The Idea Behind It
The timing of intercourse definitely affects whether or not you get pregnant. Women ovulate (release an egg) only once a month. The days shortly before ovulation and immediately afterward are the best times to get pregnant.
The Whelan method adds another layer to timing. The idea is that sperm with Y chromosomes (which make boy babies) are more likely to fertilize an egg at certain times of a woman's cycle. At other times, sperm with X chromosomes (which make girl babies) are more likely to do the job.
The Whelan method was developed by Elizabeth Whelan, who holds a doctorate in public health. Her recommendations are based in part on the work of Dr. Rodrigo Guerrero, a physician from Colombia, who published two studies in the 1970s.

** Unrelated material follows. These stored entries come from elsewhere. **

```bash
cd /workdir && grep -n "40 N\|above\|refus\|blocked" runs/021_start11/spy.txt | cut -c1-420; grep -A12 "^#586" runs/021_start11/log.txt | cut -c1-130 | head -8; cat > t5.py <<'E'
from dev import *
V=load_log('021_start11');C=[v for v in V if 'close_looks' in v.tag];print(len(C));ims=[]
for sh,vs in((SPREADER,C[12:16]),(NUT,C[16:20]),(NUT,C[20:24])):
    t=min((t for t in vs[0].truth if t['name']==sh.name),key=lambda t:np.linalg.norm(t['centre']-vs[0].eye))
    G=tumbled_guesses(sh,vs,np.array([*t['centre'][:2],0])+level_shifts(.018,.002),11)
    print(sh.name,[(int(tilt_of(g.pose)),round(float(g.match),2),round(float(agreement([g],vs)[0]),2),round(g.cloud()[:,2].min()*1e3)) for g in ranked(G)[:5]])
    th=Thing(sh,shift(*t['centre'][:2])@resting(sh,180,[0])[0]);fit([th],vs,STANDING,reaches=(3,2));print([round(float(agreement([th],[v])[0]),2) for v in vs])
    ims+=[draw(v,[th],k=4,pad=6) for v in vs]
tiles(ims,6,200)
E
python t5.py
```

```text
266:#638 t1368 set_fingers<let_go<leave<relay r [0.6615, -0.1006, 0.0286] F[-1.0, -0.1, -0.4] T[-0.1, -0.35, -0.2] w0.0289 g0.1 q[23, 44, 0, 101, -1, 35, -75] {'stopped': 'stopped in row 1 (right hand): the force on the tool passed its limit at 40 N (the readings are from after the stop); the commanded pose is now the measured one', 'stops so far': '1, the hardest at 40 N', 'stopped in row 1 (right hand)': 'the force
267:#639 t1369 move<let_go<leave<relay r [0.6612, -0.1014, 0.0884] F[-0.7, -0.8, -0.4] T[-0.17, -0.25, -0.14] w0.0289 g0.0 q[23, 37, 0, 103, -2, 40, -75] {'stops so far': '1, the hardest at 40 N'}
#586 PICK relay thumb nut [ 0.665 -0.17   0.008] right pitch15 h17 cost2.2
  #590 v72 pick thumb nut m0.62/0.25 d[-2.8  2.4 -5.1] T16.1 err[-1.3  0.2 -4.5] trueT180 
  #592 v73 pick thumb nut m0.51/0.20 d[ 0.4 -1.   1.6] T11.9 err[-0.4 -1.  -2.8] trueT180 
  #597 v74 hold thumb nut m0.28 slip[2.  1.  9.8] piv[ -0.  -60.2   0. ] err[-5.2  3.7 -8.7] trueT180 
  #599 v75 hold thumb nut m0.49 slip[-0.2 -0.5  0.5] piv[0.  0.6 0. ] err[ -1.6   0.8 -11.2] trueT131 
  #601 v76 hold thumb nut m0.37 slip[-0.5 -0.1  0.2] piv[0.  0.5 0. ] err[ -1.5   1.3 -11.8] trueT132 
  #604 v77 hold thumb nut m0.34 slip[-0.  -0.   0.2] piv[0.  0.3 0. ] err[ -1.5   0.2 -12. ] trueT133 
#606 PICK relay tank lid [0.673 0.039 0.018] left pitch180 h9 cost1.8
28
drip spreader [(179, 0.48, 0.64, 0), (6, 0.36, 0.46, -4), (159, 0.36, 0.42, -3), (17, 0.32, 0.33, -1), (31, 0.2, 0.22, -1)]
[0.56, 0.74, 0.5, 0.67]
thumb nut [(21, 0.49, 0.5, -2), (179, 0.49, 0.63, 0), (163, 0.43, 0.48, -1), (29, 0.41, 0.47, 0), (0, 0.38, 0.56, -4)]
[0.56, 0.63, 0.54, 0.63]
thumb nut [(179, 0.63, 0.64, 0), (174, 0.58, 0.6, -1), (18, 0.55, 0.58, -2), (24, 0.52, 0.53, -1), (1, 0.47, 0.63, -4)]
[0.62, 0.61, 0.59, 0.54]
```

Guerrero studied the timing of conception in over 1,300 women. He used the basal body temperature (BBT) method to determine when ovulation occurred. BBT rises slightly shortly after ovulation.
Guerrero reported that when intercourse led to conception on the day basal body temperature rose, only 43.5 percent of births were male. The greatest chance of having a boy baby came with conception six or more days before the rise.
Following the Whelan Method
To follow the Whelan method, you'll need to follow your basal body temperature (BBT). You need a special thermometer which can measure changes as small as a tenth of a degree. You can find BBT thermometers at the drugstore or online.
Take your temperature every morning, as soon as you wake up. Plot each day's temperature on a graph so that you can see when it changes. Look for a change of about one half to one degree. It may take a few cycles to distinguish the ovulation-related rise from smaller fluctuations.
Once you know which day of your cycle your BBT is likely to rise, you can begin planning intercourse. Whelan says to have intercourse near the time of ovulation if you want a girl, and four to six days before your BBT rise if you want a boy.
Whelan gives full details in her book Boy or Girl.
Whelan Versus Shettles
The Shettles method is a popular low-tech way of choosing the sex of a baby. Research on whether it works is scanty, but many women swear by it.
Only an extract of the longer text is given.